I guess Square could be used creatively to solve the processing time problem: a restaurant could hand out mobile devices to all servers and just process customer payments at the table. There might even be incentives to do that: moving people faster means you can server a higher volume of customers. Whether that'd be enough to overcome Good Enough+Inertia is the question.

> I guess Square could be used creatively to solve the processing time problem: a restaurant could hand out mobile devices to all servers and just process customer payments at the table.

Pretty much every even slightly classy restaurant in Canada has mobile POSes the server brings to your table and you use to punch in your credit card PIN (or it prints the receipt for you to sign, if you have an ancient or American card).

It still takes too long and I wish the limit for RFID-authorized transactions was higher so I could tap rather than PIN, but at least the card remains in my sight at all times.

tl;dr - we use Square & like it a lot.

Using Square is faster and more convenient than cell-based (Nurit, Verifone) processing: enter total, swipe, sign screen with a stylus or finger, and, only for customers who have never paid with Square on that card before: receipt via SMS or email (or none)? and enter phone number or email address. Customers often got the receipt by SMS before leaving the shop.

Using a Nurit meant total, swipe, wait for connection & authorization, print paper receipts for merchant & customer, get customer to sign and return merchant receipt, make sure merchant & customer end up with the right bits of paper, credit card, and pen.

It may sound like a trivial difference in reading the steps, but when dealing with a flurry of customers the ability to spend more attention engaging with customers while still handling payments correctly is an important difference.

We are on our 4th credit card processing technology in 8 years (paper imprinter, pay by cell & numeric entry, Nurit, Square), and Square is the best so far at making payments a trivial part of the sales process instead of a minor hassle.

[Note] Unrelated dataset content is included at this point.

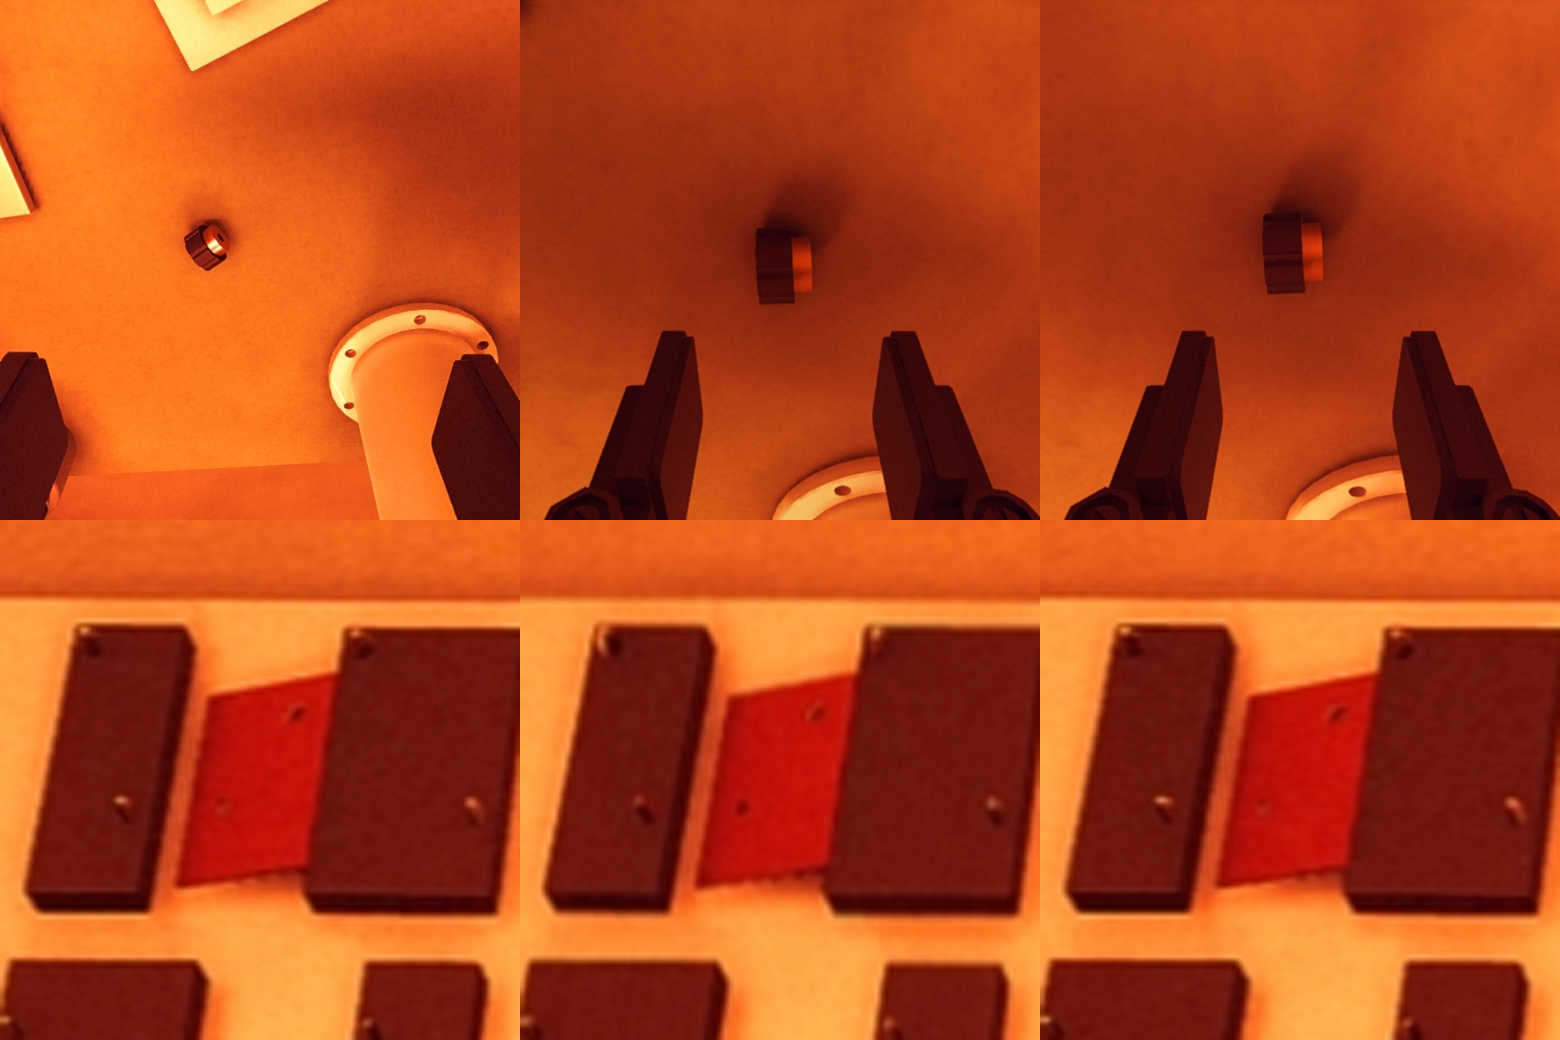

It's not just a Valley thing. A local corn maze was using iPads with them last year as the POS terminals for what would have previously been a cash-only affair.
I've seen Square used by vendors in NYC and DC, and my Miami friends use it to transfer money around.
We use square for somewhat large (10k-15k) rental transactions. They have always been really accommodating and even when we were newly using them released our funds far faster than anyone else would. Great service.
A lot of the small, new businesses/restaurants in Evanston, IL use Square with an iPad for POS.